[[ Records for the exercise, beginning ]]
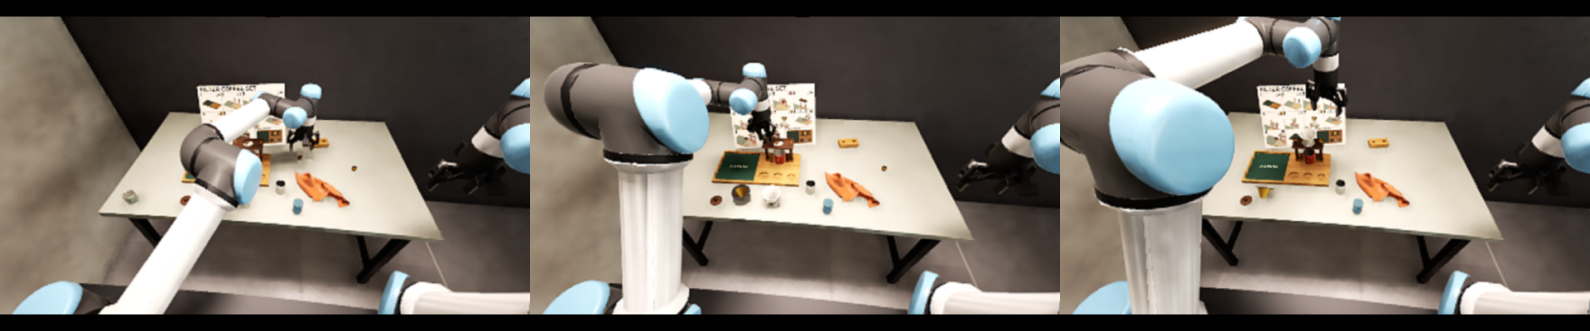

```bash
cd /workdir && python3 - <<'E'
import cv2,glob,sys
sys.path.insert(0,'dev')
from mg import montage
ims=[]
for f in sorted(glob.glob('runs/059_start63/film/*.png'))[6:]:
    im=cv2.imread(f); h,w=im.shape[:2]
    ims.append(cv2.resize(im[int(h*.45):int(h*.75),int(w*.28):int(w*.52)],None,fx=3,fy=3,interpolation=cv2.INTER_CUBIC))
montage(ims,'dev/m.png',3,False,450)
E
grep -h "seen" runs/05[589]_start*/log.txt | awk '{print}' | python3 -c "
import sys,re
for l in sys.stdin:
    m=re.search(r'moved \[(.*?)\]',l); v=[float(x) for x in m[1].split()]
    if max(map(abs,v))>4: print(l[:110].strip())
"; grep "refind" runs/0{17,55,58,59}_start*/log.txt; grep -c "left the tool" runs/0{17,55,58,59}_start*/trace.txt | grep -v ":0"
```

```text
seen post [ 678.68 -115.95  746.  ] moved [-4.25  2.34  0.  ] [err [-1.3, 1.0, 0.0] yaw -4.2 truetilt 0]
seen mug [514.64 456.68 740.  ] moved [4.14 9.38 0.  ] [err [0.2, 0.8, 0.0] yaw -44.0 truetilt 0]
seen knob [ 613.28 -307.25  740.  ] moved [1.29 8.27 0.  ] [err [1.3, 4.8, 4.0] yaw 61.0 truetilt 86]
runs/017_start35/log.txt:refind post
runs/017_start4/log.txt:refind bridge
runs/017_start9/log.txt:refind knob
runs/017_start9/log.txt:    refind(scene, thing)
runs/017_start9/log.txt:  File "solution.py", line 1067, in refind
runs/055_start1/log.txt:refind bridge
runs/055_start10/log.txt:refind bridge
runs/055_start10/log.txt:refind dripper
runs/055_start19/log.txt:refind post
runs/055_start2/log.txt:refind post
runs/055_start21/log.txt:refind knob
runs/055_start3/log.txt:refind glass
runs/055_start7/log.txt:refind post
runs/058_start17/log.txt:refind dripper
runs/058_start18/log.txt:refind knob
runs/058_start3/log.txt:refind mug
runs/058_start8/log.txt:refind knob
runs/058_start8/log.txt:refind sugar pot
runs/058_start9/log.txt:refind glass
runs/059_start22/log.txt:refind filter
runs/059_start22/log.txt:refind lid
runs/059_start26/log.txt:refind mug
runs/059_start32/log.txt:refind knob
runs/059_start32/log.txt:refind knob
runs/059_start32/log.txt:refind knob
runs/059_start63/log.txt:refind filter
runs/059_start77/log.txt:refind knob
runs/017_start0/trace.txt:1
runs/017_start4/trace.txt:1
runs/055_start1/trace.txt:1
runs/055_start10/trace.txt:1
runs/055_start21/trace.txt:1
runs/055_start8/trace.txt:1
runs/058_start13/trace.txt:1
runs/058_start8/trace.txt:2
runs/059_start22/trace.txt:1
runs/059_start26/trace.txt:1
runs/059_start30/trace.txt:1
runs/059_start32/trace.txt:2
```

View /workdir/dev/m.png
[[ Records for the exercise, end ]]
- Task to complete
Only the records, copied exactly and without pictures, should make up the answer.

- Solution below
```bash
cd /workdir && python3 - <<'E'
import cv2,glob,sys
sys.path.insert(0,'dev')
from mg import montage
ims=[]
for f in sorted(glob.glob('runs/059_start63/film/*.png'))[6:]:
    im=cv2.imread(f); h,w=im.shape[:2]
    ims.append(cv2.resize(im[int(h*.45):int(h*.75),int(w*.28):int(w*.52)],None,fx=3,fy=3,interpolation=cv2.INTER_CUBIC))
montage(ims,'dev/m.png',3,False,450)
E
grep -h "seen" runs/05[589]_start*/log.txt | awk '{print}' | python3 -c "
import sys,re
for l in sys.stdin:
    m=re.search(r'moved \[(.*?)\]',l); v=[float(x) for x in m[1].split()]
    if max(map(abs,v))>4: print(l[:110].strip())
"; grep "refind" runs/0{17,55,58,59}_start*/log.txt; grep -c "left the tool" runs/0{17,55,58,59}_start*/trace.txt | grep -v ":0"
```

```text
seen post [ 678.68 -115.95  746.  ] moved [-4.25  2.34  0.  ] [err [-1.3, 1.0, 0.0] yaw -4.2 truetilt 0]
seen mug [514.64 456.68 740.  ] moved [4.14 9.38 0.  ] [err [0.2, 0.8, 0.0] yaw -44.0 truetilt 0]
seen knob [ 613.28 -307.25  740.  ] moved [1.29 8.27 0.  ] [err [1.3, 4.8, 4.0] yaw 61.0 truetilt 86]
runs/017_start35/log.txt:refind post
runs/017_start4/log.txt:refind bridge
runs/017_start9/log.txt:refind knob
runs/017_start9/log.txt:    refind(scene, thing)
runs/017_start9/log.txt:  File "solution.py", line 1067, in refind
runs/055_start1/log.txt:refind bridge
runs/055_start10/log.txt:refind bridge
runs/055_start10/log.txt:refind dripper
runs/055_start19/log.txt:refind post
runs/055_start2/log.txt:refind post
runs/055_start21/log.txt:refind knob
runs/055_start3/log.txt:refind glass
runs/055_start7/log.txt:refind post
runs/058_start17/log.txt:refind dripper
runs/058_start18/log.txt:refind knob
runs/058_start3/log.txt:refind mug
runs/058_start8/log.txt:refind knob
runs/058_start8/log.txt:refind sugar pot
runs/058_start9/log.txt:refind glass
runs/059_start22/log.txt:refind filter
runs/059_start22/log.txt:refind lid
runs/059_start26/log.txt:refind mug
runs/059_start32/log.txt:refind knob
runs/059_start32/log.txt:refind knob
runs/059_start32/log.txt:refind knob
runs/059_start63/log.txt:refind filter
runs/059_start77/log.txt:refind knob
runs/017_start0/trace.txt:1
runs/017_start4/trace.txt:1
runs/055_start1/trace.txt:1
runs/055_start10/trace.txt:1
runs/055_start21/trace.txt:1
runs/055_start8/trace.txt:1
runs/058_start13/trace.txt:1
runs/058_start8/trace.txt:2
runs/059_start22/trace.txt:1
runs/059_start26/trace.txt:1
runs/059_start30/trace.txt:1
runs/059_start32/trace.txt:2
```

View /workdir/dev/m.png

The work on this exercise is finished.